Professor Gary Entrican from Moredun Research Institute discusses his career in ruminant immunology, and how he promotes veterinary immunology and vaccinology globally, through his involvement in a number of excellent initiatives.
What is your name and job title?
Professor Gary Entrican, Principal Research Scientist at Moredun Research Institute, Edinburgh, UK
Tell us about how you got to where you are today
I studied for my BSc in Immunology at the University of Glasgow and then went straight into an Industrial PhD CASE Studentship supervised by Professor Delphine Parrot at Glasgow to investigate regulation of eosinophil responses. During my PhD I completed a six-month placement at Fisons in Loughborough where I learned cytokine bioassays at a time when that technology was still very new. Following my PhD, I was offered a three-year PDRA position at Moredun Research Institute in Edinburgh on a viral immunology project. This is where I first became involved in ruminant immunology and was able to use the skills I had gained during my PhD placement to develop much needed veterinary immunological reagents (cytokine bioassays and monoclonal antibodies). Towards the end of the three years, I was offered a tenured position at Moredun, where I have been for over 30 years and am now a Principal Research Scientist.
What sparked your interest in veterinary vaccines?
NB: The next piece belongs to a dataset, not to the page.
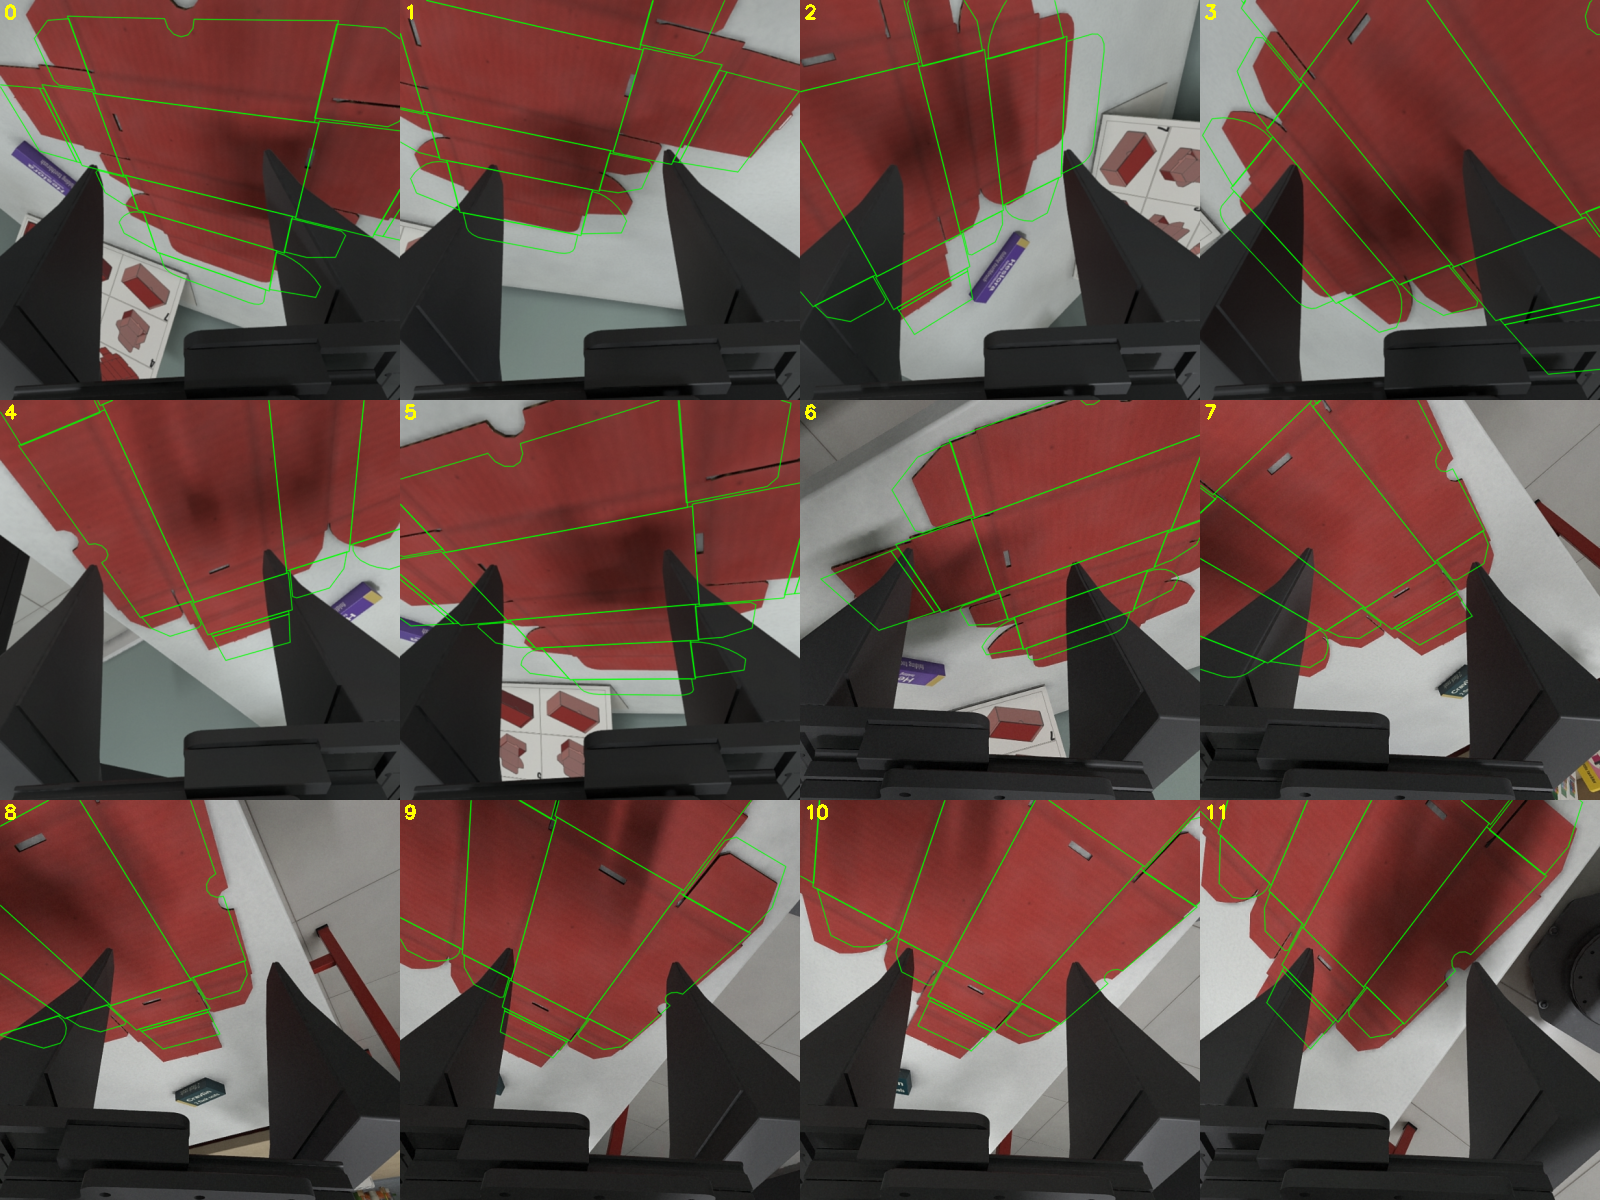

As an immunologist I’ve always been interested in vaccine development but my own research activities became more vaccine-orientated when I began working on chlamydial infections in sheep at Moredun. At that time, there had been both success and failure with prototype subunit chlamydial vaccines. However, almost no immunology had been done (apart from antibody measurements) so the reasons underlying the successes and failures were unknown. This was a great opportunity for me to apply the immunological tools I had developed to investigate cellular immune responses in an applied context, and has ultimately resulted in identification of immunological parameters that correlate with host protection.
Tell us about the initiatives you are involved in
Looking back, I first became interested in Committee work through interactions with The British Society for Immunology (BSI), in particular The Metchkinoff Club (now Edinburgh Immunology Group). The Metchkinoff Club was an excellent opportunity to hear great talks and meet and socialise with local immunologists when I first came to Edinburgh. I got involved in the Metchnikoff Committee because I wanted to promote veterinary immunology. I then became Secretary of the Metchkinoff Club and I then became a member of BSI Council (now Forum) and ultimately Chair of Council and a Trustee of BSI. I had also developed strong links with the international veterinary immunology community and I joined the International Union of Immunological Societies (IUIS) Veterinary Immunology Committee (VIC) to lead the immunology toolkit sub-committee. I am the current Chair of IUIS VIC and a member of IUIS Council. I am also a member of the Coordination Group of the BBSRC UK Veterinary Vaccinology Network, and a member of the International Research Consortium (IRC) Scientific Committee of the Global Strategic Alliances for the Coordination of Research on the Major Infectious Diseases of Animals and Zoonoses (STAR-IDAZ). My goal with all of these is to act as an ambassador for my organisation and promote the field of veterinary immunology.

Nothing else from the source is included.